Results from this year’s Black Friday event show an increase in sales, with e-commerce once again the clear winner over bricks and mortar retailers.
The amount spent on UK online retail sites on Black Friday 2017 was up by 11.7 per cent to £1.39bn, according to data from IMRG. This was ahead of the original forecast of +9 per cent growth for the day.
Of that spend, 39 per cent of transactions were completed on a smartphone, with the device taking the highest share of sales against desktop and tablet. While this is not the first time this device has accounted for the highest share, it is unusual given Friday was a standard working day (people tend to use the device of most convenience, and many would have had access to their desktops at work).
This stronger-than-expected performance was achieved in spite of a number of factors that could have exerted a negative influence on growth:
• Black Friday was relatively early in 2017 (24 November – it is the fourth Thursday in November, which shifts earlier or later in the month each year), so it occurred before payday for a greater number of people than has been the case over the past few years;
• Businesses in multiple other sectors now run their own Black Friday campaigns, which could divert spend away from retail; however, this doesn’t seem to have caused a particularly significant impact yet, it may be that most people are quite focused on assigning their available income to covering Christmas; and
• Many retailers launch their Black Friday discounting campaigns in advance of the day itself, extending the peak activity over a longer period.
Data from customer relationship experts Optimove confirms the observations and also reveals a positive result for retailers.
Analysis of over 7 million unique e-commerce transactions this Black Friday shows that the average discount on an order decreased by 12 percent compared to last year, whilst the average order amount grew by 9 percent compared to that of 2016.
This suggests that online customers were willing to spend more on more items on Black Friday 2017. The average number of items in an order grew by 7 percent compared to last year’s sales day figures.

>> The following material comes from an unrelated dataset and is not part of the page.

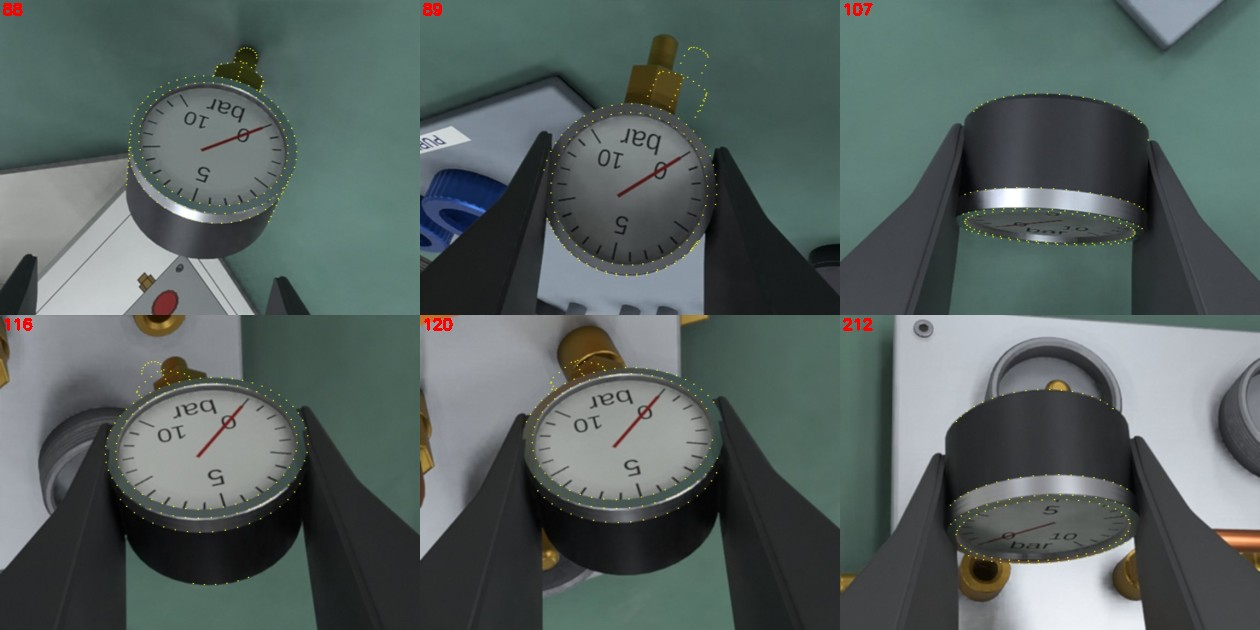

Customers did not insist on receiving such big discounts in order to complete their transactions.
Pini Yakuel, founder and CEO of Optimove, comments: “As the numbers come in after Black Friday, it is clear that more shoppers are opting to buy online rather than in-store. Which is why it is more important than ever that retailers understand the behaviours and motivations of their online customers.
“Contrary to traditional analysis of the Black Friday phenomenon, our data shows that most of the individuals shopping with a brand on the day are actually returning, rather than completely new, customers. On Black Friday last year, our research showed that 71 percent of shoppers had bought something from the brand before at some stage. And this trend continues.”
He adds: “This year, the share of Black Friday transactions which were made by first-time shoppers decreased by a further 18 percent. Customers’ pre-existing contact with a brand goes some way towards explaining why shoppers have been willing to buy more items without such high discounts this year.
“Despite the supposed ‘death’ of customer loyalty, driven in part by the ease of price comparison online, there are signs that days like Black Friday may be helping retailers to keep customers coming back to their brand. The challenge for retailers is to continue building on this relationship outside of the pre-Christmas and sales period.
“If retailers can continue to exchange value with their online customers – offering specific offers, personalised communications and experiences – then these positive trends can continue into the sparser months, January and beyond.”